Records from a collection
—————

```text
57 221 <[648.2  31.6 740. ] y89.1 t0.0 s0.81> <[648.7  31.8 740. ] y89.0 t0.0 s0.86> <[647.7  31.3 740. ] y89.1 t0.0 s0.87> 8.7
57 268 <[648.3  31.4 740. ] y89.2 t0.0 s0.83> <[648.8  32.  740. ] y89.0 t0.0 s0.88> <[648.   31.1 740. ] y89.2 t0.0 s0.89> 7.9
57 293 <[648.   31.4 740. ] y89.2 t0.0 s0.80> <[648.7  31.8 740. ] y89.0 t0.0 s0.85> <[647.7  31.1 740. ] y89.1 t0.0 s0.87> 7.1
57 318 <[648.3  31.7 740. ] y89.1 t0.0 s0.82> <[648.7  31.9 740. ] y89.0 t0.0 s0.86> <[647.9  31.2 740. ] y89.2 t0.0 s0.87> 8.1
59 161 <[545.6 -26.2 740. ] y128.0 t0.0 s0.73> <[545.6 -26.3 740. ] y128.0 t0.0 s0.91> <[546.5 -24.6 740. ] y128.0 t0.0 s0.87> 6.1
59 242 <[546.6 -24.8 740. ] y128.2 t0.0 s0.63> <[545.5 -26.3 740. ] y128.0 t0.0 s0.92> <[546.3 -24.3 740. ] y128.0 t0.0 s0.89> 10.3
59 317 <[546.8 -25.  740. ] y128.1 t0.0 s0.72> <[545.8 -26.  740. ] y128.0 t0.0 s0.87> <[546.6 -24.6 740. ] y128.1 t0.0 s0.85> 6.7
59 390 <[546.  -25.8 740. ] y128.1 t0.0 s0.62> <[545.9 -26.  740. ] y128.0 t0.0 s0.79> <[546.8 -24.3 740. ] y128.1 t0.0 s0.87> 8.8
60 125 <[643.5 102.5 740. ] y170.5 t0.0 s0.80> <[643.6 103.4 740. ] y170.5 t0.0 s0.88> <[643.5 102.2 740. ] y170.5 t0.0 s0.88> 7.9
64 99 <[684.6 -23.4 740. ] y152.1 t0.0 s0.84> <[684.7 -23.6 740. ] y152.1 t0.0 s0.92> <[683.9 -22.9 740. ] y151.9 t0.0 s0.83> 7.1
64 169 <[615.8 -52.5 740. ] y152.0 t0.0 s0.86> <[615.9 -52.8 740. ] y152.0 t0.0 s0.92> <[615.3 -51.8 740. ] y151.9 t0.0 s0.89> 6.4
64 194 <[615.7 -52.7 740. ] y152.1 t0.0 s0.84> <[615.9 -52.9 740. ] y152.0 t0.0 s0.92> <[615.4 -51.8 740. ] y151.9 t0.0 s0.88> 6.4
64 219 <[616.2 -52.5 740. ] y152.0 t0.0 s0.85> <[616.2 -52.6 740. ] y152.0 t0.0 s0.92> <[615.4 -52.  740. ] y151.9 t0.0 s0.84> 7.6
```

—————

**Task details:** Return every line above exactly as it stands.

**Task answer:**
```text
57 221 <[648.2  31.6 740. ] y89.1 t0.0 s0.81> <[648.7  31.8 740. ] y89.0 t0.0 s0.86> <[647.7  31.3 740. ] y89.1 t0.0 s0.87> 8.7
57 268 <[648.3  31.4 740. ] y89.2 t0.0 s0.83> <[648.8  32.  740. ] y89.0 t0.0 s0.88> <[648.   31.1 740. ] y89.2 t0.0 s0.89> 7.9
57 293 <[648.   31.4 740. ] y89.2 t0.0 s0.80> <[648.7  31.8 740. ] y89.0 t0.0 s0.85> <[647.7  31.1 740. ] y89.1 t0.0 s0.87> 7.1
57 318 <[648.3  31.7 740. ] y89.1 t0.0 s0.82> <[648.7  31.9 740. ] y89.0 t0.0 s0.86> <[647.9  31.2 740. ] y89.2 t0.0 s0.87> 8.1
59 161 <[545.6 -26.2 740. ] y128.0 t0.0 s0.73> <[545.6 -26.3 740. ] y128.0 t0.0 s0.91> <[546.5 -24.6 740. ] y128.0 t0.0 s0.87> 6.1
59 242 <[546.6 -24.8 740. ] y128.2 t0.0 s0.63> <[545.5 -26.3 740. ] y128.0 t0.0 s0.92> <[546.3 -24.3 740. ] y128.0 t0.0 s0.89> 10.3
59 317 <[546.8 -25.  740. ] y128.1 t0.0 s0.72> <[545.8 -26.  740. ] y128.0 t0.0 s0.87> <[546.6 -24.6 740. ] y128.1 t0.0 s0.85> 6.7
59 390 <[546.  -25.8 740. ] y128.1 t0.0 s0.62> <[545.9 -26.  740. ] y128.0 t0.0 s0.79> <[546.8 -24.3 740. ] y128.1 t0.0 s0.87> 8.8
60 125 <[643.5 102.5 740. ] y170.5 t0.0 s0.80> <[643.6 103.4 740. ] y170.5 t0.0 s0.88> <[643.5 102.2 740. ] y170.5 t0.0 s0.88> 7.9
64 99 <[684.6 -23.4 740. ] y152.1 t0.0 s0.84> <[684.7 -23.6 740. ] y152.1 t0.0 s0.92> <[683.9 -22.9 740. ] y151.9 t0.0 s0.83> 7.1
64 169 <[615.8 -52.5 740. ] y152.0 t0.0 s0.86> <[615.9 -52.8 740. ] y152.0 t0.0 s0.92> <[615.3 -51.8 740. ] y151.9 t0.0 s0.89> 6.4
64 194 <[615.7 -52.7 740. ] y152.1 t0.0 s0.84> <[615.9 -52.9 740. ] y152.0 t0.0 s0.92> <[615.4 -51.8 740. ] y151.9 t0.0 s0.88> 6.4
64 219 <[616.2 -52.5 740. ] y152.0 t0.0 s0.85> <[616.2 -52.6 740. ] y152.0 t0.0 s0.92> <[615.4 -52.  740. ] y151.9 t0.0 s0.84> 7.6
```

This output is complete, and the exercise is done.